Swift implementation of RFC 9421 HTTP Message Signatures with the Signature-Key header extension.

Requirements

  • iOS 17.4+ / macOS 14+
  • Swift 5.9+
  • No external dependencies (uses CryptoKit and Security frameworks)

Installation

Add to your Package.swift:

dependencies: [
    .package(url: "https://github.com/hellocoop/swift-httpsig.git", from: "0.1.0"),
],
targets: [
    .target(
        name: "YourTarget",
        dependencies: [
            .product(name: "HTTPMessageSignatures", package: "swift-httpsig"),
        ]
    ),
]

Usage

Signing a Request

import HTTPMessageSignatures

// Create a signing key (Secure Enclave on device, CryptoKit for testing)
let key = CryptoKitP256SigningKey()

// Create a signer with default components
let signer = HTTPMessageSigner(
    key: key,
    label: "sig",
    components: ["@method", "@authority", "@path", "signature-key"]
)

// Sign a request (adds Signature-Input, Signature, and Signature-Key headers)
var request = URLRequest(url: URL(string: "https://wallet.hello.coop/api/v1/mobile/register")!)
request.httpMethod = "POST"
let signedRequest = try signer.sign(request)

Important: @authority Component

The @authority component in the signature base is derived from the request URL. When verifying on the server, do not use the Host header from the incoming request — reverse proxies (nginx, ALB, CloudFront) commonly rewrite the Host header to the internal upstream hostname.

Instead, use a server-side environment constant for the expected authority:

// Node.js server — CORRECT
const AUTHORITY = `${HOST}.${DOMAIN}` // e.g. "wallet.hello.coop"

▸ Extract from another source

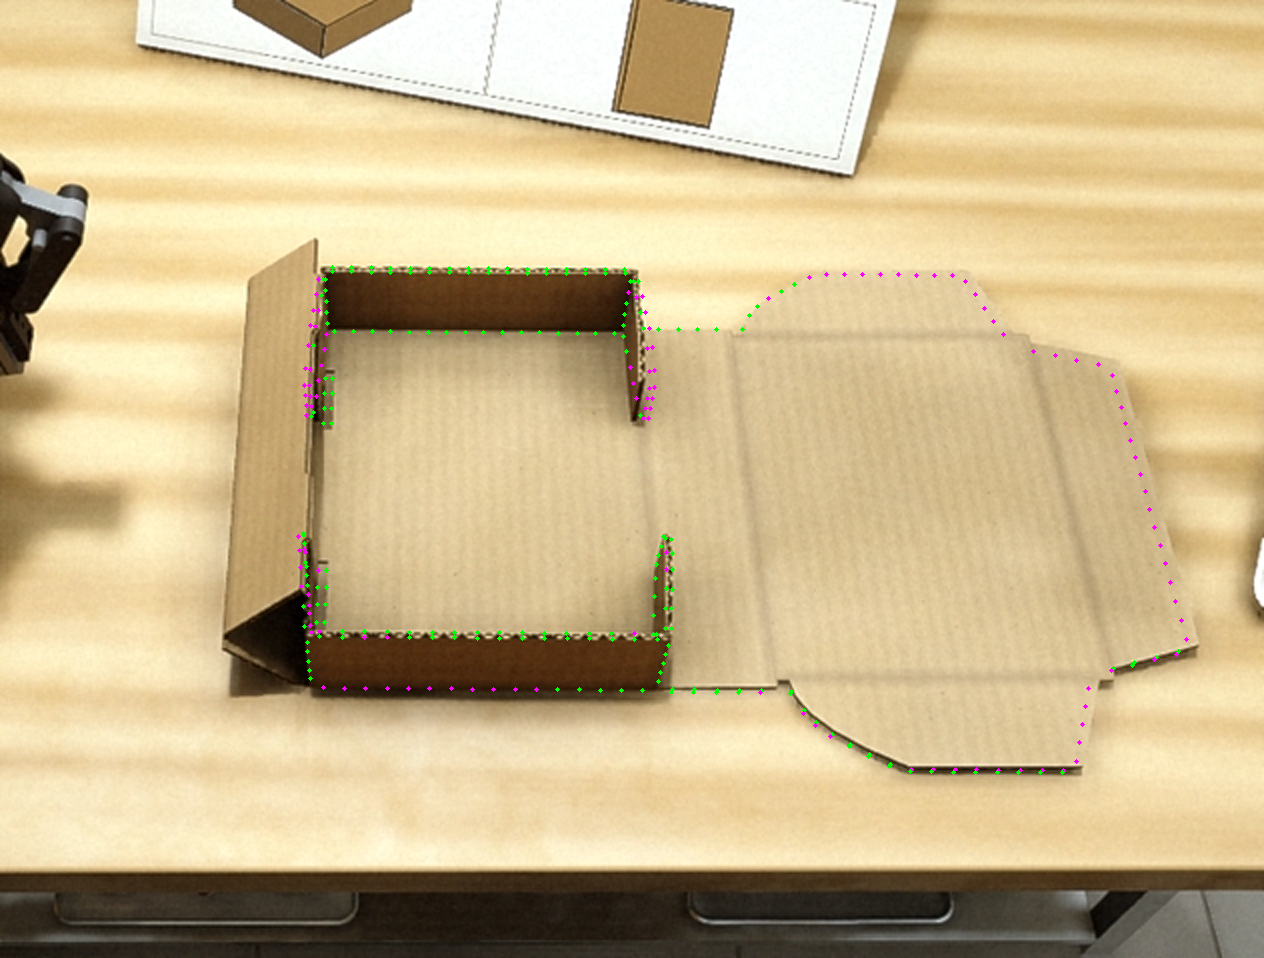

// In signature base construction:
case '@authority':
    value = AUTHORITY  // NOT req.headers.host
// Swift client — the URL already contains the correct authority
// No special handling needed; URLRequest.url.host() is used automatically

Verifying a Request

let result = try HTTPMessageVerifier.verify(request: signedRequest)
// result.jwk - the public key that verified the signature
// result.parameters.created - when the signature was created
// result.components - which components were covered

Secure Enclave Key (iOS)

let key = try SecureEnclaveSigningKey()

// Persist the key handle for later use
let keyData = key.dataRepresentation
UserDefaults.standard.set(keyData, forKey: "deviceKey")

// Restore later
let restored = try SecureEnclaveSigningKey(dataRepresentation: keyData)

JWK Thumbprint

let thumbprint = try JWKThumbprint.compute(key.publicKeyJWK)

Signature-Key Schemes

Scheme Format Use Case
hwk Inline JWK parameters Device-bound keys
jwt JWT with cnf.jwk Delegated/attested keys
jwks_uri JWKS discovery URI Server keys

License

MIT

About

Swift implementation of HTTP Message Signatures (RFC 9421) with Signature-Key header (draft-hardt-httpbis-signature-key)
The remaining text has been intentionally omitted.